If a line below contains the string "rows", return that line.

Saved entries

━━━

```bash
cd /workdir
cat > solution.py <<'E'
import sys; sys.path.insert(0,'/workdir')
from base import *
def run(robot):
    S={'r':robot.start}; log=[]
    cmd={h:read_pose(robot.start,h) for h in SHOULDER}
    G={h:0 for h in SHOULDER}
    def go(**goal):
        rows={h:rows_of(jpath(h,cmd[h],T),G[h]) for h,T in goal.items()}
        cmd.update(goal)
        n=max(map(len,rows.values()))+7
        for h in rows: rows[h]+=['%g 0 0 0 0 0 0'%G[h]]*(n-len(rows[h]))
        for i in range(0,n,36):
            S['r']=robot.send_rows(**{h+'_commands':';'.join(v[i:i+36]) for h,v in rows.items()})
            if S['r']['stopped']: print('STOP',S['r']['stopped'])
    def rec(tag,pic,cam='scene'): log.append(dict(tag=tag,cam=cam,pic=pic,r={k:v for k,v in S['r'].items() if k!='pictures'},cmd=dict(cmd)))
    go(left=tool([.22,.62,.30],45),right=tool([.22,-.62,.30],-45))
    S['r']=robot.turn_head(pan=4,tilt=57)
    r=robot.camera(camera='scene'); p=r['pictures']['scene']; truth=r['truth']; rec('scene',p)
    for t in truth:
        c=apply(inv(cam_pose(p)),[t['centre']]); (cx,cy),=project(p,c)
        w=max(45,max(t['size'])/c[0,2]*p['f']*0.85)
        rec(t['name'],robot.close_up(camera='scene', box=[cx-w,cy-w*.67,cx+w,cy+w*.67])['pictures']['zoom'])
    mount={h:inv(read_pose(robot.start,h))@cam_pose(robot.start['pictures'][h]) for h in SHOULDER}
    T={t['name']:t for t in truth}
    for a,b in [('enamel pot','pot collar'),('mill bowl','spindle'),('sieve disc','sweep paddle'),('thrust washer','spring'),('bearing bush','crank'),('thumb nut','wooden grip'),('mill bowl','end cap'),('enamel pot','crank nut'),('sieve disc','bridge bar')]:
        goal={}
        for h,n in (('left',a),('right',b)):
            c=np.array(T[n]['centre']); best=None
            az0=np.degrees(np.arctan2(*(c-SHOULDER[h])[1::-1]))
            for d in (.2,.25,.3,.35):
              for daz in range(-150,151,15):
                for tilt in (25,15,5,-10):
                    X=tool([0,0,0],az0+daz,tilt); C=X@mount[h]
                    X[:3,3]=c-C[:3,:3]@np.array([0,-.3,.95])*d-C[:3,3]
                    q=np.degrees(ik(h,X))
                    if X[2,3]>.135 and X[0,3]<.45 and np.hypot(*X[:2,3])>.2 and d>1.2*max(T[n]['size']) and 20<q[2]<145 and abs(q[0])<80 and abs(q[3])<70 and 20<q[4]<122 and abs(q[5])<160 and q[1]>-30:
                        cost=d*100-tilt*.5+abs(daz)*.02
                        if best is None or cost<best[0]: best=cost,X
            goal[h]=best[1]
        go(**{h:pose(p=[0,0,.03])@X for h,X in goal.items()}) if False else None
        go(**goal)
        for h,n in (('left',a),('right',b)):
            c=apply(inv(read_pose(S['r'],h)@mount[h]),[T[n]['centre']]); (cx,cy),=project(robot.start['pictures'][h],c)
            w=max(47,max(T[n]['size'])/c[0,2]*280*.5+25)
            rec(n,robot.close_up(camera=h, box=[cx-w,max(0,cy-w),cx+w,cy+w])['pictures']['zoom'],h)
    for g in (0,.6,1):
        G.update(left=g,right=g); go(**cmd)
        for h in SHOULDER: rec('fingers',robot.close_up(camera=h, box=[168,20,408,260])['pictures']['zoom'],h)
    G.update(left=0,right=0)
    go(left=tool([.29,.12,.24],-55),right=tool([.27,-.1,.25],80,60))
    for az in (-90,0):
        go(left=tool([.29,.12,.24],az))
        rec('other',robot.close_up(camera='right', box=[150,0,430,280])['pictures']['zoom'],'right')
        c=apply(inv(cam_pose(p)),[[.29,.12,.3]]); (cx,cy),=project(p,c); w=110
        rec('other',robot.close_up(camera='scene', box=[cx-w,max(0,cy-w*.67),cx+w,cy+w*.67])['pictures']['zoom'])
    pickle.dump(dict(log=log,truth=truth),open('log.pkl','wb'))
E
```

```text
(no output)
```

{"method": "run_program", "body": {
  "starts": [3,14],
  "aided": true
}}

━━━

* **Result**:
        rows={h:rows_of(jpath(h,cmd[h],T),G[h]) for h,T in goal.items()}
        n=max(map(len,rows.values()))+7
        for h in rows: rows[h]+=['%g 0 0 0 0 0 0'%G[h]]*(n-len(rows[h]))
            S['r']=robot.send_rows(**{h+'_commands':';'.join(v[i:i+36]) for h,v in rows.items()})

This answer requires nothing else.